O facto de as Ilhas Canárias terem mantido os seus tipos originais de lentilhas durante um período tão prolongado é mais do que um detalhe curioso. O interesse pelo património culinário das ilhas está a aumentar e muitos residentes e visitantes estão ansiosos por comer alimentos que os liguem à história local. As lentilhas revelaram-se uma parte significativa dessa história cultural.
“Também vemos no nosso estudo que diferentes tipos de lentilhas são cultivadas em diferentes ilhas – mesmo em ilhas onde anteriormente se pensava que as lentilhas nunca eram cultivadas. É importante preservar as lentilhas de diferentes ilhas, porque a diversidade genética pode ser valiosa para o futuro da agricultura”, diz Jonathan Santana, investigador da Universidade de Las Palmas de Gran Canaria.
Lentilhas de Lanzarote e sua influência oculta nas colheitas espanholas
A equipe também descobriu outro padrão intrigante. “Lenteja tipo Lanzarote”, ou lentilha de Lanzarote, é um rótulo popular para lentilhas vendidas em lojas espanholas. As lentilhas em si não são produzidas em Lanzarote, mas o nome está associado à alta qualidade. Quando os investigadores compararam as lentilhas cultivadas no continente espanhol com as lentilhas modernas das Ilhas Canárias, as análises de ADN indicaram que as lentilhas de Lanzarote tinham sido cruzadas com variedades espanholas.
“Os nossos resultados indicam que as lentilhas de Lanzarote contribuíram não só com o seu nome, mas também com os seus genes para as lentilhas espanholas. Com as alterações climáticas que estão a ocorrer, as lentilhas das Canárias, adaptadas ao cultivo em condições secas e quentes, podem ser de grande interesse para o futuro melhoramento de plantas”, diz Jacob Morales, professor associado da Universidade de Las Palmas de Gran Canaria.
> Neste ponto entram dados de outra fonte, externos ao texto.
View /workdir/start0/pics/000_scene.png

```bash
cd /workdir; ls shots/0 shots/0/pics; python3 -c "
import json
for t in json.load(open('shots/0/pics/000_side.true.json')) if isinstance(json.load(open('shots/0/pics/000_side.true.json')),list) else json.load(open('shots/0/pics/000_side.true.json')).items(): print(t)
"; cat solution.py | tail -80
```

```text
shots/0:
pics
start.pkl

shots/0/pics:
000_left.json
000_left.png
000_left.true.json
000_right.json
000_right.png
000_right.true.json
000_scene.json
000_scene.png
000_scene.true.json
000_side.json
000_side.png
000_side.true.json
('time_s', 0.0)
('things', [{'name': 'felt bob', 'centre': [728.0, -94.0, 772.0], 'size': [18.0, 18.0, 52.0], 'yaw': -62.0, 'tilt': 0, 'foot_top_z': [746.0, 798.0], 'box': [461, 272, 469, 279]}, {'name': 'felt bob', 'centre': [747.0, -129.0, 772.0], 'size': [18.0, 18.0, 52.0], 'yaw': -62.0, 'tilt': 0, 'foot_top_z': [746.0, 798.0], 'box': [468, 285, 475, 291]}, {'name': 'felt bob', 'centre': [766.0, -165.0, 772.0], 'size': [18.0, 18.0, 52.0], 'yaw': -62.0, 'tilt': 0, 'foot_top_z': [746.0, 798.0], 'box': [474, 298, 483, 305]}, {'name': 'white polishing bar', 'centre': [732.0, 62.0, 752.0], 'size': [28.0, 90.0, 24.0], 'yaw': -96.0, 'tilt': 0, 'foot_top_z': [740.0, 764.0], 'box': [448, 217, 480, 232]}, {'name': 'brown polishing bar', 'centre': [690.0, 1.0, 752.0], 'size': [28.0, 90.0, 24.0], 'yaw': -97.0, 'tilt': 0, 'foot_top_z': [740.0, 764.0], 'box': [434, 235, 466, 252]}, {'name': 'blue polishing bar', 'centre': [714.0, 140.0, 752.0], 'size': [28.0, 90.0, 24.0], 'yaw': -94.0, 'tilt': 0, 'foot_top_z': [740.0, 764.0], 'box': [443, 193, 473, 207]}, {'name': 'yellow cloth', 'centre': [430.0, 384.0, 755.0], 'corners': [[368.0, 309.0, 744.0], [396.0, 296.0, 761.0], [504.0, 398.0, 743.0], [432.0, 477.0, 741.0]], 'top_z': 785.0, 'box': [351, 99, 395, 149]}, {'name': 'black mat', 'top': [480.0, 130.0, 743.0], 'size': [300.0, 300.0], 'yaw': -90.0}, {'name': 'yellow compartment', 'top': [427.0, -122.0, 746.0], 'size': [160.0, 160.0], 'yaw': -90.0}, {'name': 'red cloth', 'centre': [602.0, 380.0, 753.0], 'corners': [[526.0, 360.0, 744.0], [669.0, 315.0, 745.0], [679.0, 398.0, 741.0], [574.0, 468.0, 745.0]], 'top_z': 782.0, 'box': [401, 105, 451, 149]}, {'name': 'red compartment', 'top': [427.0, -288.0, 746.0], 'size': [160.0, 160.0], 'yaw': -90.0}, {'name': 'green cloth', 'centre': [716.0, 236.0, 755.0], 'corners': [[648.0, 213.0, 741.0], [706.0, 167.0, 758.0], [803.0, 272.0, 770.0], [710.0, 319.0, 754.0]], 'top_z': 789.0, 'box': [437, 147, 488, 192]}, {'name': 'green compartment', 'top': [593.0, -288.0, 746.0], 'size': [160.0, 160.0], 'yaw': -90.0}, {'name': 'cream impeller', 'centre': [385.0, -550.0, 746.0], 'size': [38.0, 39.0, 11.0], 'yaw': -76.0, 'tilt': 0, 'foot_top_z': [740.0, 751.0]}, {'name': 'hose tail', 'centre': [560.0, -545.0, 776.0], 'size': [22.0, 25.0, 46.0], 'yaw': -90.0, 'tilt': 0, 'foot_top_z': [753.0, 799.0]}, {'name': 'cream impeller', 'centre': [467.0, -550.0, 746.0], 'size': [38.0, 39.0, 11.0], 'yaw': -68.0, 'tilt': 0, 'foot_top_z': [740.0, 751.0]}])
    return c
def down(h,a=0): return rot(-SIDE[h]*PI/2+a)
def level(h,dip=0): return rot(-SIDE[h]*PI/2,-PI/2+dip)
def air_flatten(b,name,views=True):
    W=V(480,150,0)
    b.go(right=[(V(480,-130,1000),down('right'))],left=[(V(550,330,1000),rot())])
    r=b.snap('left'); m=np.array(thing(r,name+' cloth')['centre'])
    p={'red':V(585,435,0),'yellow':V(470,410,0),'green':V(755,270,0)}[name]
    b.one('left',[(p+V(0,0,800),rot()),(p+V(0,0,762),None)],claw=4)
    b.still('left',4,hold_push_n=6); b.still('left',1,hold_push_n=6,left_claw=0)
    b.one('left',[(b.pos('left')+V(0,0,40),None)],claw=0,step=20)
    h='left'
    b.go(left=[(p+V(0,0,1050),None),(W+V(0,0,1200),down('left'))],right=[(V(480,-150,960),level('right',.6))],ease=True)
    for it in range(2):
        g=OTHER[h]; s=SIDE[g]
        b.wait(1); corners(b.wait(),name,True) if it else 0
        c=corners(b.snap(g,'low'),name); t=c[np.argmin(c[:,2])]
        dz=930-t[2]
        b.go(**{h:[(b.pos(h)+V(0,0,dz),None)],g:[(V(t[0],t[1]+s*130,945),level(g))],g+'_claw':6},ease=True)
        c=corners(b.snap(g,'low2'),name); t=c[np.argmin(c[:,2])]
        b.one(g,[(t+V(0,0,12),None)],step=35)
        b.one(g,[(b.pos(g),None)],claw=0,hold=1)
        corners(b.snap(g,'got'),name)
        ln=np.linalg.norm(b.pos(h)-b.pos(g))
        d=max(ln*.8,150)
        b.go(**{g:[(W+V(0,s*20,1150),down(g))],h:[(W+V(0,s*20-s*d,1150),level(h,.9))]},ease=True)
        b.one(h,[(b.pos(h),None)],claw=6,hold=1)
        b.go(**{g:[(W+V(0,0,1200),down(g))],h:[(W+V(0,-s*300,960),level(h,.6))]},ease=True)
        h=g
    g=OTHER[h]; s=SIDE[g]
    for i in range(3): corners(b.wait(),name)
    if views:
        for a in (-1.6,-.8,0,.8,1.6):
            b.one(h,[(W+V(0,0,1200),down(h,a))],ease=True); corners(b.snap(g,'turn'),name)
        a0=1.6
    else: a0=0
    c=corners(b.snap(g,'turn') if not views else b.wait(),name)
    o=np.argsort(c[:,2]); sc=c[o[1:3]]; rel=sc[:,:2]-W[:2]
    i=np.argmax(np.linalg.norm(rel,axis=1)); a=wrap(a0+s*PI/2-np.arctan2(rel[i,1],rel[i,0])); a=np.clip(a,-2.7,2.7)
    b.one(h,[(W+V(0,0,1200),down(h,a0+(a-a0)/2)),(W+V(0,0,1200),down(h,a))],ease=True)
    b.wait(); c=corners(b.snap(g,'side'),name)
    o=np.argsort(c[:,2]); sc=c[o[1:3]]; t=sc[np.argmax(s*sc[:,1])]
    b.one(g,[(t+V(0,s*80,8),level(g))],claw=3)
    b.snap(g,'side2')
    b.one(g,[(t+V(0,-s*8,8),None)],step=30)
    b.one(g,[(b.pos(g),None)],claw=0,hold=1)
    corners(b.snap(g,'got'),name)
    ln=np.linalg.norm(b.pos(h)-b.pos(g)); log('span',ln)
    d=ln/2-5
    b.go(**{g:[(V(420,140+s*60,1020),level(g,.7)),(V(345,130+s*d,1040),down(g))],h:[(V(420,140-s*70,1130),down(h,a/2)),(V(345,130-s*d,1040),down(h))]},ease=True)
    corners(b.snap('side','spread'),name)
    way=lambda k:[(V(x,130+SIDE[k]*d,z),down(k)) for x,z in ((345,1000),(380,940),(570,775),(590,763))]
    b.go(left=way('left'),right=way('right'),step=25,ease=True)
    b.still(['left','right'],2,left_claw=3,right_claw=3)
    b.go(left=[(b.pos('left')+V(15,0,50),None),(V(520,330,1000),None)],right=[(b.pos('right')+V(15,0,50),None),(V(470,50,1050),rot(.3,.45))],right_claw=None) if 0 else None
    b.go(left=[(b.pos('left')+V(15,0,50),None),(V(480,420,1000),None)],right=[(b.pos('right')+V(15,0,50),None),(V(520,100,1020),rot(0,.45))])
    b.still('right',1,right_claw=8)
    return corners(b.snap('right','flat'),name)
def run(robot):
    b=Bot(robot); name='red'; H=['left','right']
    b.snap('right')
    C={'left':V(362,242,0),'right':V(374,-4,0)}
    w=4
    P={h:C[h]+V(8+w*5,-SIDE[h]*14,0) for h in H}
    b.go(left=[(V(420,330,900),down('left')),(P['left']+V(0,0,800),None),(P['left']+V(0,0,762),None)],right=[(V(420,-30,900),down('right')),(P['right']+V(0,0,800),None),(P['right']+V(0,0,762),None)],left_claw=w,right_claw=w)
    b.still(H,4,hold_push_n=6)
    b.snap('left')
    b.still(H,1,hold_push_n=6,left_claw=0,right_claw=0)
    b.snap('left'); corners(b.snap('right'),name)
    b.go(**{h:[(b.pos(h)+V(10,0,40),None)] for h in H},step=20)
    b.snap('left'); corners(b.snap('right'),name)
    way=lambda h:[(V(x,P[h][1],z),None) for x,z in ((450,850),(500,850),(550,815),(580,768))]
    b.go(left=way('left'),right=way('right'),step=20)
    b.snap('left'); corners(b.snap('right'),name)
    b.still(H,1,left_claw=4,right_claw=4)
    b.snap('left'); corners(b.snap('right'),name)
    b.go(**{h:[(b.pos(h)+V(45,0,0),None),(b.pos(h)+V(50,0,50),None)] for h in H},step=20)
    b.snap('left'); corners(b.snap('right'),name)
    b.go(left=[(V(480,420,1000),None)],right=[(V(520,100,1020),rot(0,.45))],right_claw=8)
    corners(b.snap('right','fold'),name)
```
Computação avançada e suporte internacional
O projeto recebeu apoio financeiro de diversas fontes, incluindo o Conselho Europeu de Investigação (ERC) e o Ministério espanhol da Ciência, Inovação e Universidades. O processamento e a análise dos dados foram realizados utilizando a Infraestrutura Acadêmica Nacional para Supercomputadores da Suécia (NAISS), que é parcialmente financiada pelo Conselho Sueco de Pesquisa.